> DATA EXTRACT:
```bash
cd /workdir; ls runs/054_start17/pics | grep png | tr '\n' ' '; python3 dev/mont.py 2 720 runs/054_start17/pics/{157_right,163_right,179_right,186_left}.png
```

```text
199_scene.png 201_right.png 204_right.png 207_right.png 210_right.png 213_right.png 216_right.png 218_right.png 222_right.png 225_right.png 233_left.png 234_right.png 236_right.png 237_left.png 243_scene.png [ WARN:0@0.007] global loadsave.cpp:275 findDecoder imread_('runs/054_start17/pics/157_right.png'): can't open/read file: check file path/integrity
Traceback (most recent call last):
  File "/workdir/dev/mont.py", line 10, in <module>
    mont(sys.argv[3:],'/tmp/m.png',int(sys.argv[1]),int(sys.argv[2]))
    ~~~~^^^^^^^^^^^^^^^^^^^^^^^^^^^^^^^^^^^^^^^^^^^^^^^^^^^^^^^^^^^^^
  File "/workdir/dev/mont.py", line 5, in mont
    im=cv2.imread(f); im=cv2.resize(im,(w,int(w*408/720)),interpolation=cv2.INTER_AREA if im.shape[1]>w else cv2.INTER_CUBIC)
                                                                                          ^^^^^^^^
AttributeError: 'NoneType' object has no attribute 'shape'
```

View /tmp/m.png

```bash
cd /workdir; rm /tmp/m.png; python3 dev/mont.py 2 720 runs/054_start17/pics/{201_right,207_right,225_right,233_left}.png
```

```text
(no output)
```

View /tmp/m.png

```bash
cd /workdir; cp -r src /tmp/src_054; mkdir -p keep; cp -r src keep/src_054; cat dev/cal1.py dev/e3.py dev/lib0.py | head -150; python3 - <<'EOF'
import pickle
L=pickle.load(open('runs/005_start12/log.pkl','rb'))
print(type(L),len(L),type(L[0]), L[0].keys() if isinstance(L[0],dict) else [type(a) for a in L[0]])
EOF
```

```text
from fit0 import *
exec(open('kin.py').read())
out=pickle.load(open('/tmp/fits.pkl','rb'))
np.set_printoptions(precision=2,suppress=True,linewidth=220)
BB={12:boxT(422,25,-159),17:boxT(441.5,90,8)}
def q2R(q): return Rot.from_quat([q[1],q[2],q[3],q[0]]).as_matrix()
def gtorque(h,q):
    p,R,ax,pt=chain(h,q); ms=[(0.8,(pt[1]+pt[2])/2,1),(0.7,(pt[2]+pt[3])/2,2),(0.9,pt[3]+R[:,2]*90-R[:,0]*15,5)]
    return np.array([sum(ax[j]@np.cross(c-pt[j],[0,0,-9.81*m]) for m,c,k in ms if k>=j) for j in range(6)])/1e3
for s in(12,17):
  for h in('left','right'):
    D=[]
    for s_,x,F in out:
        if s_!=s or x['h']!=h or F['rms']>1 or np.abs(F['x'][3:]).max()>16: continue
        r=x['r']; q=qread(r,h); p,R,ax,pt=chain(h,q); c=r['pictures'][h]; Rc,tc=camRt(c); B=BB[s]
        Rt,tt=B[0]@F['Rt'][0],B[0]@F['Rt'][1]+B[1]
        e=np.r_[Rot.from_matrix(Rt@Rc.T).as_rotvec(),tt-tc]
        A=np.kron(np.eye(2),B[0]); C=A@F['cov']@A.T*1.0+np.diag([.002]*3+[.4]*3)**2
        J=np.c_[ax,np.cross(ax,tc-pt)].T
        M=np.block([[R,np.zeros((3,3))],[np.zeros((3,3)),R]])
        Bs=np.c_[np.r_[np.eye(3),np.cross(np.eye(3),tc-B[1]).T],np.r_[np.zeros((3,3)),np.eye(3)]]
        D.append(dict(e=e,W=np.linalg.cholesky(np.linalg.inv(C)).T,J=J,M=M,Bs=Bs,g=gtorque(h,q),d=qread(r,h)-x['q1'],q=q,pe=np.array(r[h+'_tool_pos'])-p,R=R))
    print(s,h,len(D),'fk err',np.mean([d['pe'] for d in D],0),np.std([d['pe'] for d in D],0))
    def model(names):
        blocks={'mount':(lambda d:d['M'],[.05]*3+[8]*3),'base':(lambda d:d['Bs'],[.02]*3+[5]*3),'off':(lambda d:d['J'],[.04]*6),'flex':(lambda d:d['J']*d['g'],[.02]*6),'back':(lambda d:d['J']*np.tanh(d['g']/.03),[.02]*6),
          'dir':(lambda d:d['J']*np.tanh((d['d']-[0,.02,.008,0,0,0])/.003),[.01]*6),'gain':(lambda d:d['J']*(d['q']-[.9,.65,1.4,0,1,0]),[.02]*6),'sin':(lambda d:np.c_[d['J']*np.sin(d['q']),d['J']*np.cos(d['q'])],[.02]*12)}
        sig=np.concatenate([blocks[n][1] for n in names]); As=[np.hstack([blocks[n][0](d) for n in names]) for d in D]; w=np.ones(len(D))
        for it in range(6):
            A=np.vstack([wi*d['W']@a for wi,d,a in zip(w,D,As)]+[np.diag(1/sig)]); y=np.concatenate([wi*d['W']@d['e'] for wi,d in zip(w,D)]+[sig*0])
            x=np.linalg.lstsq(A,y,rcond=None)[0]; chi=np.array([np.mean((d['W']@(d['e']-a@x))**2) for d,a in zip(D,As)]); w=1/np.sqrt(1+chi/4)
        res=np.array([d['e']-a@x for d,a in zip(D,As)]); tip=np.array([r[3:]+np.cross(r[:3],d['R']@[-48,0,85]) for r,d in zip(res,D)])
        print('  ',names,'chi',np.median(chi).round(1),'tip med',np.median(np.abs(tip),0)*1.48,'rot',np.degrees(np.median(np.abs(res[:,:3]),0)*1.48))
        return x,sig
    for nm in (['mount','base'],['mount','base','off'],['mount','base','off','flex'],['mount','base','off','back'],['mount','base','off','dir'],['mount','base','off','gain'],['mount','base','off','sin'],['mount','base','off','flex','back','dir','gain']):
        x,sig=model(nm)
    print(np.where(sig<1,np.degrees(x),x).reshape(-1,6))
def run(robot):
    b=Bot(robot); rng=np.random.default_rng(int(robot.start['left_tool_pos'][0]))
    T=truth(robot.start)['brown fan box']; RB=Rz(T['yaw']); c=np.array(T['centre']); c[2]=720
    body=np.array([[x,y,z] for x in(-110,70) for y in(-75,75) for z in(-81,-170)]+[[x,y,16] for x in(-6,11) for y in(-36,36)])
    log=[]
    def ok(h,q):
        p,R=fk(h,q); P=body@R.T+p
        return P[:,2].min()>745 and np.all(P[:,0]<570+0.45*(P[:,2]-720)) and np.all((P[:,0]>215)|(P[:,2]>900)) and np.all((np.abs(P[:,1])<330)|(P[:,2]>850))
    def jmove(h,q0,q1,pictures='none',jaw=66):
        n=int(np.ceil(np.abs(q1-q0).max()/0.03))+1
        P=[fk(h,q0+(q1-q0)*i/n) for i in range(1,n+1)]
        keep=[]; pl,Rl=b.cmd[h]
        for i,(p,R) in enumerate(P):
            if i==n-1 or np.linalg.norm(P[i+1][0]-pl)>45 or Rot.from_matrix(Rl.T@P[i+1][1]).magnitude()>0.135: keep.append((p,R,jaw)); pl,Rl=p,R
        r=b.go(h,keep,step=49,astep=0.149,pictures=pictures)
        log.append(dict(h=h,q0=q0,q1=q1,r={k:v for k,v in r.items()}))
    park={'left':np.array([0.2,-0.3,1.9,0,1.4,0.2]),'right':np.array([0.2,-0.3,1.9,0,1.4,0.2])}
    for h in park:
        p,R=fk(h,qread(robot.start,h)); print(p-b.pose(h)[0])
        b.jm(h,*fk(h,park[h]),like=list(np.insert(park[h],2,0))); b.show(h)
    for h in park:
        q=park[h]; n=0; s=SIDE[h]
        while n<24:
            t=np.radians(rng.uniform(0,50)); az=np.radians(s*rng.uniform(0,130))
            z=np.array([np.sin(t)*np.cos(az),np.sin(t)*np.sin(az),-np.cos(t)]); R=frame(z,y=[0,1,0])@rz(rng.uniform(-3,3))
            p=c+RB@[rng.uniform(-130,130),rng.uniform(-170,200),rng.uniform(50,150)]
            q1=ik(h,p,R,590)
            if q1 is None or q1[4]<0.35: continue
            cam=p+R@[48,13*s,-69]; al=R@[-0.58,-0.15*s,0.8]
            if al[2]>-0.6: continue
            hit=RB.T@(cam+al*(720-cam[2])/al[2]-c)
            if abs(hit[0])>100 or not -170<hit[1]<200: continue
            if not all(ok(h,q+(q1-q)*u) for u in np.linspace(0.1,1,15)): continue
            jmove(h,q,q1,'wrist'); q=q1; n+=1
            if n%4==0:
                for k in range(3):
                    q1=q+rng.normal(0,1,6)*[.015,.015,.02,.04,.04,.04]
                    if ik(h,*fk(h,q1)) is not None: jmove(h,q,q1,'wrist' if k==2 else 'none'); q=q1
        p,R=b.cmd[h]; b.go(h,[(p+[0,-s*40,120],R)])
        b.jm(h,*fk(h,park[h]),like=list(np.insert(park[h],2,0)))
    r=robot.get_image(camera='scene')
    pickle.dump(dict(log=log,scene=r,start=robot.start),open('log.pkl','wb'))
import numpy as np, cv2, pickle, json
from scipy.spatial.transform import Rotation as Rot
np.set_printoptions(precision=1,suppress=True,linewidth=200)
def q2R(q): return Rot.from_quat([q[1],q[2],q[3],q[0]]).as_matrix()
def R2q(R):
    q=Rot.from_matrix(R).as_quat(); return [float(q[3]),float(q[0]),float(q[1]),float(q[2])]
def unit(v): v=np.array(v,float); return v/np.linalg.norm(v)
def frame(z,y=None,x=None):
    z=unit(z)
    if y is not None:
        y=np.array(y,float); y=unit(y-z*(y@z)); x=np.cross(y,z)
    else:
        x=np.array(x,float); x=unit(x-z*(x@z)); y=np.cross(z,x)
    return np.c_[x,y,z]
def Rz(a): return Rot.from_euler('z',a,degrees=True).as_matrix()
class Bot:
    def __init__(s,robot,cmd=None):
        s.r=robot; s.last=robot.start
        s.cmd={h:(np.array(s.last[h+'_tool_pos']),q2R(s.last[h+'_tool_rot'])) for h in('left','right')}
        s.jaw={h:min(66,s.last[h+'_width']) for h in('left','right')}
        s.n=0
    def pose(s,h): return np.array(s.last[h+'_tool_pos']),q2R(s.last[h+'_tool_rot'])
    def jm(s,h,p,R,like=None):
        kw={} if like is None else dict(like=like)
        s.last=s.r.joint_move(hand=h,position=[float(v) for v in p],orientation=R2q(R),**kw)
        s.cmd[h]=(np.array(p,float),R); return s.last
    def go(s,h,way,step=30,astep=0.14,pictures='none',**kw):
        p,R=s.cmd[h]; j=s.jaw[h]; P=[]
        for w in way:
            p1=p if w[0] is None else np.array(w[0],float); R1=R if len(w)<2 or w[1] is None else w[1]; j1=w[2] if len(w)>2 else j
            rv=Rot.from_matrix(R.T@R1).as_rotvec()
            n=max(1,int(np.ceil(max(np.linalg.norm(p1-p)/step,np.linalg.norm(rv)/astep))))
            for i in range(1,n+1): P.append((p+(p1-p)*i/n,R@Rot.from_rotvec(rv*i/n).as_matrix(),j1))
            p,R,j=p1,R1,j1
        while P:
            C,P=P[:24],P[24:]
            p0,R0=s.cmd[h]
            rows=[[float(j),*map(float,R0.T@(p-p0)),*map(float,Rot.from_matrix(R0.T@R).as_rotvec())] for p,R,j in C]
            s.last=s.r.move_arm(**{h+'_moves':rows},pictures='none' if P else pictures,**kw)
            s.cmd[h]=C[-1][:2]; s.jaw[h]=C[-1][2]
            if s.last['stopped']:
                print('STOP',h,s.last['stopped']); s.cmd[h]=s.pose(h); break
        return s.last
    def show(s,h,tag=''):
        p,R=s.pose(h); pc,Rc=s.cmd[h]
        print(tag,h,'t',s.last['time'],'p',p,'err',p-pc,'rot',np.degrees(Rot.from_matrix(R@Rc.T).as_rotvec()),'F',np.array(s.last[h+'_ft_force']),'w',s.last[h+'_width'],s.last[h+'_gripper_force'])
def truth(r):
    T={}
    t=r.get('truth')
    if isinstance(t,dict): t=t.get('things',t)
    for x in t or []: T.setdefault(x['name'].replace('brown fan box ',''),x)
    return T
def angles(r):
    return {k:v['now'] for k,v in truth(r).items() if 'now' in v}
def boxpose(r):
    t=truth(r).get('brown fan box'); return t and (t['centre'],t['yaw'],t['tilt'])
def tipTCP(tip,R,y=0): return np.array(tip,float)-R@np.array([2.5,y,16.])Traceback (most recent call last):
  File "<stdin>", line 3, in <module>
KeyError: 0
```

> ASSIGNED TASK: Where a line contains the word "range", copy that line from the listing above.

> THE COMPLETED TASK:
    return np.array([sum(ax[j]@np.cross(c-pt[j],[0,0,-9.81*m]) for m,c,k in ms if k>=j) for j in range(6)])/1e3
        for it in range(6):
        P=[fk(h,q0+(q1-q0)*i/n) for i in range(1,n+1)]
                for k in range(3):
            for i in range(1,n+1): P.append((p+(p1-p)*i/n,R@Rot.from_rotvec(rv*i/n).as_matrix(),j1))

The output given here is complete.